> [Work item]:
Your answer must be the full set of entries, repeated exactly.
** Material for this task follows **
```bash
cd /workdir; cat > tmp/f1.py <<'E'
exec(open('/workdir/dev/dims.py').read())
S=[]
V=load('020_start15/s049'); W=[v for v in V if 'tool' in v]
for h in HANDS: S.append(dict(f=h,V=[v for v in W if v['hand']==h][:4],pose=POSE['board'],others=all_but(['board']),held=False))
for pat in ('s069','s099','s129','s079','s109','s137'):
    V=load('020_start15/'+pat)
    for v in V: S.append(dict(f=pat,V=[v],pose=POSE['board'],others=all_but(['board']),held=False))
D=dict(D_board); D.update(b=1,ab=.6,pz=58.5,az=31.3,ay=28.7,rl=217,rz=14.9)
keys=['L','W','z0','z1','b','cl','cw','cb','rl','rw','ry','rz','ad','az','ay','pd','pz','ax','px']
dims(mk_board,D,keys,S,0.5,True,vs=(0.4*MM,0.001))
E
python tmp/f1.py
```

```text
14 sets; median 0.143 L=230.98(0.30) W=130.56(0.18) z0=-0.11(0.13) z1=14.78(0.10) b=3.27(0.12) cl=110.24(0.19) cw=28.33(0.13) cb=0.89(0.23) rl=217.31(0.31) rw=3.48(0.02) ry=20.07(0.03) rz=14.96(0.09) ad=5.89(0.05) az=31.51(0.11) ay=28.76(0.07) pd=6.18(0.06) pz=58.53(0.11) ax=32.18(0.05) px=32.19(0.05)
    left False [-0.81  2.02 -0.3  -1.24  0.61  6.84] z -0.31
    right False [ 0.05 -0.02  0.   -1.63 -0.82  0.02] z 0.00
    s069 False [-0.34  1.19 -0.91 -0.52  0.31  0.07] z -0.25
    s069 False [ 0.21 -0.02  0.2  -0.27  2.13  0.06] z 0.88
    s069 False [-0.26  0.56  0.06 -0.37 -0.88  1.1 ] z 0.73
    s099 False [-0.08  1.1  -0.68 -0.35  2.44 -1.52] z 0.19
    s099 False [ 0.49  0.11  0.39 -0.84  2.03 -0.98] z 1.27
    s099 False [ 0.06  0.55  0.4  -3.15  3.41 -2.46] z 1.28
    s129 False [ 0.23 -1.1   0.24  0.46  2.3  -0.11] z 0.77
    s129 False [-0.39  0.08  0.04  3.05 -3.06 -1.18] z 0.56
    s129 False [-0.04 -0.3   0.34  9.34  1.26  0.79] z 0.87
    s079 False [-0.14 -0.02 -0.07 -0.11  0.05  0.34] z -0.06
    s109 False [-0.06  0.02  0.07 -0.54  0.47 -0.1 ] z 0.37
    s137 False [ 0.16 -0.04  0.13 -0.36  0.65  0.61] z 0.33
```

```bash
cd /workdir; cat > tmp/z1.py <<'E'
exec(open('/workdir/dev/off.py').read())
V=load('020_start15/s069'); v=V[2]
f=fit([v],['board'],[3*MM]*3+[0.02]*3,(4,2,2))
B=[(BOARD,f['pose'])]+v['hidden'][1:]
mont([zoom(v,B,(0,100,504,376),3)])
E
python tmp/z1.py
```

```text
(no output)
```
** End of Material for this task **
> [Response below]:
```bash
cd /workdir; cat > tmp/f1.py <<'E'
exec(open('/workdir/dev/dims.py').read())
S=[]
V=load('020_start15/s049'); W=[v for v in V if 'tool' in v]
for h in HANDS: S.append(dict(f=h,V=[v for v in W if v['hand']==h][:4],pose=POSE['board'],others=all_but(['board']),held=False))
for pat in ('s069','s099','s129','s079','s109','s137'):
    V=load('020_start15/'+pat)
    for v in V: S.append(dict(f=pat,V=[v],pose=POSE['board'],others=all_but(['board']),held=False))
D=dict(D_board); D.update(b=1,ab=.6,pz=58.5,az=31.3,ay=28.7,rl=217,rz=14.9)
keys=['L','W','z0','z1','b','cl','cw','cb','rl','rw','ry','rz','ad','az','ay','pd','pz','ax','px']
dims(mk_board,D,keys,S,0.5,True,vs=(0.4*MM,0.001))
E
python tmp/f1.py
```

```text
14 sets; median 0.143 L=230.98(0.30) W=130.56(0.18) z0=-0.11(0.13) z1=14.78(0.10) b=3.27(0.12) cl=110.24(0.19) cw=28.33(0.13) cb=0.89(0.23) rl=217.31(0.31) rw=3.48(0.02) ry=20.07(0.03) rz=14.96(0.09) ad=5.89(0.05) az=31.51(0.11) ay=28.76(0.07) pd=6.18(0.06) pz=58.53(0.11) ax=32.18(0.05) px=32.19(0.05)
    left False [-0.81  2.02 -0.3  -1.24  0.61  6.84] z -0.31
    right False [ 0.05 -0.02  0.   -1.63 -0.82  0.02] z 0.00
    s069 False [-0.34  1.19 -0.91 -0.52  0.31  0.07] z -0.25
    s069 False [ 0.21 -0.02  0.2  -0.27  2.13  0.06] z 0.88
    s069 False [-0.26  0.56  0.06 -0.37 -0.88  1.1 ] z 0.73
    s099 False [-0.08  1.1  -0.68 -0.35  2.44 -1.52] z 0.19
    s099 False [ 0.49  0.11  0.39 -0.84  2.03 -0.98] z 1.27
    s099 False [ 0.06  0.55  0.4  -3.15  3.41 -2.46] z 1.28
    s129 False [ 0.23 -1.1   0.24  0.46  2.3  -0.11] z 0.77
    s129 False [-0.39  0.08  0.04  3.05 -3.06 -1.18] z 0.56
    s129 False [-0.04 -0.3   0.34  9.34  1.26  0.79] z 0.87
    s079 False [-0.14 -0.02 -0.07 -0.11  0.05  0.34] z -0.06
    s109 False [-0.06  0.02  0.07 -0.54  0.47 -0.1 ] z 0.37
    s137 False [ 0.16 -0.04  0.13 -0.36  0.65  0.61] z 0.33
```

```bash
cd /workdir; cat > tmp/z1.py <<'E'
exec(open('/workdir/dev/off.py').read())
V=load('020_start15/s069'); v=V[2]
f=fit([v],['board'],[3*MM]*3+[0.02]*3,(4,2,2))
B=[(BOARD,f['pose'])]+v['hidden'][1:]
mont([zoom(v,B,(0,100,504,376),3)])
E
python tmp/z1.py
```

```text
(no output)
```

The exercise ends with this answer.